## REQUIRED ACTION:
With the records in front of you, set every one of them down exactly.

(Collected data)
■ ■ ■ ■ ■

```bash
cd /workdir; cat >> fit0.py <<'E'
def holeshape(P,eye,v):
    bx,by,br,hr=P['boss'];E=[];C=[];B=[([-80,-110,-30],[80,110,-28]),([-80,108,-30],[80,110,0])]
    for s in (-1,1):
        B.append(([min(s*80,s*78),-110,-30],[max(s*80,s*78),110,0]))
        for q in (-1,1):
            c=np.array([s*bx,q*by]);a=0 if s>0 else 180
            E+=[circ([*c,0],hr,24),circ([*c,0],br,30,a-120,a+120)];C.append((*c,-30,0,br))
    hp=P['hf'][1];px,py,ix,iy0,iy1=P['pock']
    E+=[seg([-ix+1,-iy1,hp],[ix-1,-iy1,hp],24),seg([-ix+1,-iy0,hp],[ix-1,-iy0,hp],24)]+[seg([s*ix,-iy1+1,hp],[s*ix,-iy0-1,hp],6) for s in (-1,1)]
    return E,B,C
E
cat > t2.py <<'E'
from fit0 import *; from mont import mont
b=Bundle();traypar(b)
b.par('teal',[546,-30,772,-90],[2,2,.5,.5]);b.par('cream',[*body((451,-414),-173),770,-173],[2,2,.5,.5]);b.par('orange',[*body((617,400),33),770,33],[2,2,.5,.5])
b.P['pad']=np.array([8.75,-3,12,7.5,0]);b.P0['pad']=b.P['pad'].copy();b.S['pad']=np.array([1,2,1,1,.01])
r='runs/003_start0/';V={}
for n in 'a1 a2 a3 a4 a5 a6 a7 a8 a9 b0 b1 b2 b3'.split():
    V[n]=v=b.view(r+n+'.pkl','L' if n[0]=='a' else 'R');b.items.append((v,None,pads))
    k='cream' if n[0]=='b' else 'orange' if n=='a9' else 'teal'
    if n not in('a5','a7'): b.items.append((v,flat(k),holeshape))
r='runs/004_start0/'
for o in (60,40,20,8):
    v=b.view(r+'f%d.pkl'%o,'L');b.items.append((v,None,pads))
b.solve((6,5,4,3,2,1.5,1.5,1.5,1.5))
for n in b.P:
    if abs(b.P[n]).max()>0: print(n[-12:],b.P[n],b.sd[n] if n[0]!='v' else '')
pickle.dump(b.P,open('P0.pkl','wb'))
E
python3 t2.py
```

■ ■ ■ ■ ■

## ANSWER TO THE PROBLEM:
```bash
cd /workdir; cat >> fit0.py <<'E'
def holeshape(P,eye,v):
    bx,by,br,hr=P['boss'];E=[];C=[];B=[([-80,-110,-30],[80,110,-28]),([-80,108,-30],[80,110,0])]
    for s in (-1,1):
        B.append(([min(s*80,s*78),-110,-30],[max(s*80,s*78),110,0]))
        for q in (-1,1):
            c=np.array([s*bx,q*by]);a=0 if s>0 else 180
            E+=[circ([*c,0],hr,24),circ([*c,0],br,30,a-120,a+120)];C.append((*c,-30,0,br))
    hp=P['hf'][1];px,py,ix,iy0,iy1=P['pock']
    E+=[seg([-ix+1,-iy1,hp],[ix-1,-iy1,hp],24),seg([-ix+1,-iy0,hp],[ix-1,-iy0,hp],24)]+[seg([s*ix,-iy1+1,hp],[s*ix,-iy0-1,hp],6) for s in (-1,1)]
    return E,B,C
E
cat > t2.py <<'E'
from fit0 import *; from mont import mont
b=Bundle();traypar(b)
b.par('teal',[546,-30,772,-90],[2,2,.5,.5]);b.par('cream',[*body((451,-414),-173),770,-173],[2,2,.5,.5]);b.par('orange',[*body((617,400),33),770,33],[2,2,.5,.5])
b.P['pad']=np.array([8.75,-3,12,7.5,0]);b.P0['pad']=b.P['pad'].copy();b.S['pad']=np.array([1,2,1,1,.01])
r='runs/003_start0/';V={}
for n in 'a1 a2 a3 a4 a5 a6 a7 a8 a9 b0 b1 b2 b3'.split():
    V[n]=v=b.view(r+n+'.pkl','L' if n[0]=='a' else 'R');b.items.append((v,None,pads))
    k='cream' if n[0]=='b' else 'orange' if n=='a9' else 'teal'
    if n not in('a5','a7'): b.items.append((v,flat(k),holeshape))
r='runs/004_start0/'
for o in (60,40,20,8):
    v=b.view(r+'f%d.pkl'%o,'L');b.items.append((v,None,pads))
b.solve((6,5,4,3,2,1.5,1.5,1.5,1.5))
for n in b.P:
    if abs(b.P[n]).max()>0: print(n[-12:],b.P[n],b.sd[n] if n[0]!='v' else '')
pickle.dump(b.P,open('P0.pkl','wb'))
E
python3 t2.py
```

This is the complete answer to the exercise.